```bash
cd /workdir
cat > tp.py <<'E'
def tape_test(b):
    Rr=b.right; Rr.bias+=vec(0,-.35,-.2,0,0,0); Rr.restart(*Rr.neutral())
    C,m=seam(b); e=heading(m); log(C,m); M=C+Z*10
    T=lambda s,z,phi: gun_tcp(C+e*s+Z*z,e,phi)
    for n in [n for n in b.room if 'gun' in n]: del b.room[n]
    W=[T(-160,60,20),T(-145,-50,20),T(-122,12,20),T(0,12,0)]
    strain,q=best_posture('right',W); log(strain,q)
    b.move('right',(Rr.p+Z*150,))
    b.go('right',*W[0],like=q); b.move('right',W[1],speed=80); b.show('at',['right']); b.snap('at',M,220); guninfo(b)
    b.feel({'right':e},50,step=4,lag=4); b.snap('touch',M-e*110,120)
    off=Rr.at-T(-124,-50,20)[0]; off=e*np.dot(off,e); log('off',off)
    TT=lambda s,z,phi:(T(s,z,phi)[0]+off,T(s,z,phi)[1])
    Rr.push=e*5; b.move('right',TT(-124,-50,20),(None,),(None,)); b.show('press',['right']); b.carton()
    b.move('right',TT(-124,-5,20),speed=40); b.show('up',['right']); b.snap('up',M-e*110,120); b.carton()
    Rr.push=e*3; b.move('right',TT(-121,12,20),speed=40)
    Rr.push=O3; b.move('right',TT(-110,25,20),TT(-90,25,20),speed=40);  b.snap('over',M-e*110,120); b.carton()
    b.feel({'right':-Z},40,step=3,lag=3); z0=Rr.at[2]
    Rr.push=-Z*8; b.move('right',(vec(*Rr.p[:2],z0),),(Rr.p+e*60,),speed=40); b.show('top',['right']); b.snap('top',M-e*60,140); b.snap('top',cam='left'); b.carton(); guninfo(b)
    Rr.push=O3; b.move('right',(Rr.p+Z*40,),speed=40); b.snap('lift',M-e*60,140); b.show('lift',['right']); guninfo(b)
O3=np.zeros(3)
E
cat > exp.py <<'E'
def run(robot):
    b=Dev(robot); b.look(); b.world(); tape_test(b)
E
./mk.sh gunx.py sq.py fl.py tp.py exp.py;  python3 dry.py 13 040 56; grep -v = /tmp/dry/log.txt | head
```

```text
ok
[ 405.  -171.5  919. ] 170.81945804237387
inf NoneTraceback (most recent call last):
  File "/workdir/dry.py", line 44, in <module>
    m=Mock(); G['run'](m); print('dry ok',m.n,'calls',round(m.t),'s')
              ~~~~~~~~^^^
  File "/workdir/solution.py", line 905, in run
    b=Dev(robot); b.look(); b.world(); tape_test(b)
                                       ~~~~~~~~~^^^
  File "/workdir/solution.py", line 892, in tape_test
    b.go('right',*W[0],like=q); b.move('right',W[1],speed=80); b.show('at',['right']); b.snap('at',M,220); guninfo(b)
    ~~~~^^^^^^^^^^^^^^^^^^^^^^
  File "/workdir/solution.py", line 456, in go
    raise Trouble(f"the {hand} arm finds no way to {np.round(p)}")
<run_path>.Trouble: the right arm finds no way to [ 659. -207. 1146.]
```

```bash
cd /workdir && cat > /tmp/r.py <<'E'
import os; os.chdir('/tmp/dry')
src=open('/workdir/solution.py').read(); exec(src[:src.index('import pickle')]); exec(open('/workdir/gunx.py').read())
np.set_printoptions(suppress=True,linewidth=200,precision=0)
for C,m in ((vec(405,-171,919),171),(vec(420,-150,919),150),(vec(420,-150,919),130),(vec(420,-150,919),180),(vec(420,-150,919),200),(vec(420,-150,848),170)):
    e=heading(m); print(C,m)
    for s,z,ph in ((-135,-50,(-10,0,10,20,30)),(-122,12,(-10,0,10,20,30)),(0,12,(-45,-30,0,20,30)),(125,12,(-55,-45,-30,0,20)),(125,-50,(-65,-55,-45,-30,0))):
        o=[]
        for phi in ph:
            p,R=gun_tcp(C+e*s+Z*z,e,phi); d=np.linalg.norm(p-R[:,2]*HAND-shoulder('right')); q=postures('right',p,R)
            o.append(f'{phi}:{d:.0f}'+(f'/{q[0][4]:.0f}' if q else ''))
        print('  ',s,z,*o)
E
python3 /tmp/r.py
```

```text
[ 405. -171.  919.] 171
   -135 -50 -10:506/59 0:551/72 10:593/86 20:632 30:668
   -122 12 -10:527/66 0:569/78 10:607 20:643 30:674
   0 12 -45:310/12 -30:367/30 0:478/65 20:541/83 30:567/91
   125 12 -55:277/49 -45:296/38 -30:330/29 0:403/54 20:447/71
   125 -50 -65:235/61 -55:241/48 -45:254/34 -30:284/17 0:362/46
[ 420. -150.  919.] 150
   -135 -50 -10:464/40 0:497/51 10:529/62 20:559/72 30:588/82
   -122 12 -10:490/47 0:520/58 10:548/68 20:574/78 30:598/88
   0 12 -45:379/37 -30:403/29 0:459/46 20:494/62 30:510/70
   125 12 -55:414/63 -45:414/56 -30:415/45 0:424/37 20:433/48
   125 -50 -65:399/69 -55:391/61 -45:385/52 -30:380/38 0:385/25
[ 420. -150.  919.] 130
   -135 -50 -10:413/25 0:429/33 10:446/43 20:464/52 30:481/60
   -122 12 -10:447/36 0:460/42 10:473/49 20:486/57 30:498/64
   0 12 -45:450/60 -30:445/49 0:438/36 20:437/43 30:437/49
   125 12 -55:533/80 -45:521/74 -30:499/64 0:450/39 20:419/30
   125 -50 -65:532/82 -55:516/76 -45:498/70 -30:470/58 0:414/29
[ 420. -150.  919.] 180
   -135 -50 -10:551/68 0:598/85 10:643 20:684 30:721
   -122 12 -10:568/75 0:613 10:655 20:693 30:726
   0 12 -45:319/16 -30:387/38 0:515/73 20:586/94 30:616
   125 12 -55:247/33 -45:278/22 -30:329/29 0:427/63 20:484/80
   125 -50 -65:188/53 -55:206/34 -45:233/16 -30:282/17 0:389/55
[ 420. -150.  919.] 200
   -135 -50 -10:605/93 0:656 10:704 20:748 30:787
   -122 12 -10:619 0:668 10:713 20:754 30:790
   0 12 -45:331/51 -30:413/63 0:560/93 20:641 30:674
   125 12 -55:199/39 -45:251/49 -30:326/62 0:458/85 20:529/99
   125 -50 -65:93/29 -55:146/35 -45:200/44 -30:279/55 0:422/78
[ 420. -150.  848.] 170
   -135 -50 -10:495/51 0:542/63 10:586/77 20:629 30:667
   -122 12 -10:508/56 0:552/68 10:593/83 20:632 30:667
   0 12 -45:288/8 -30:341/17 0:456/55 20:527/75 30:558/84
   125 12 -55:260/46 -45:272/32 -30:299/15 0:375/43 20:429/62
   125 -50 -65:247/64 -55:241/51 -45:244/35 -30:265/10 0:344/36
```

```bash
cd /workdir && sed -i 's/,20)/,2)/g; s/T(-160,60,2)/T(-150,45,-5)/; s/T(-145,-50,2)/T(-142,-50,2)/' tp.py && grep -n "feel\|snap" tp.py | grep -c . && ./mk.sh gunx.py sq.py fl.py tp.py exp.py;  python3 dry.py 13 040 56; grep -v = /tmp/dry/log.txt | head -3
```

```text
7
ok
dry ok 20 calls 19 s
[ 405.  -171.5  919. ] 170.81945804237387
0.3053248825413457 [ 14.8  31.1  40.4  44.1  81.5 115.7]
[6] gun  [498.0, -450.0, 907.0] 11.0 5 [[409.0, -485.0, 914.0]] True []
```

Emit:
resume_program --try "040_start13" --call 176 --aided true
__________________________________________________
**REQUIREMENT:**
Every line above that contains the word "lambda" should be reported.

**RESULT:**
    T=lambda s,z,phi: gun_tcp(C+e*s+Z*z,e,phi)
    TT=lambda s,z,phi:(T(s,z,phi)[0]+off,T(s,z,phi)[1])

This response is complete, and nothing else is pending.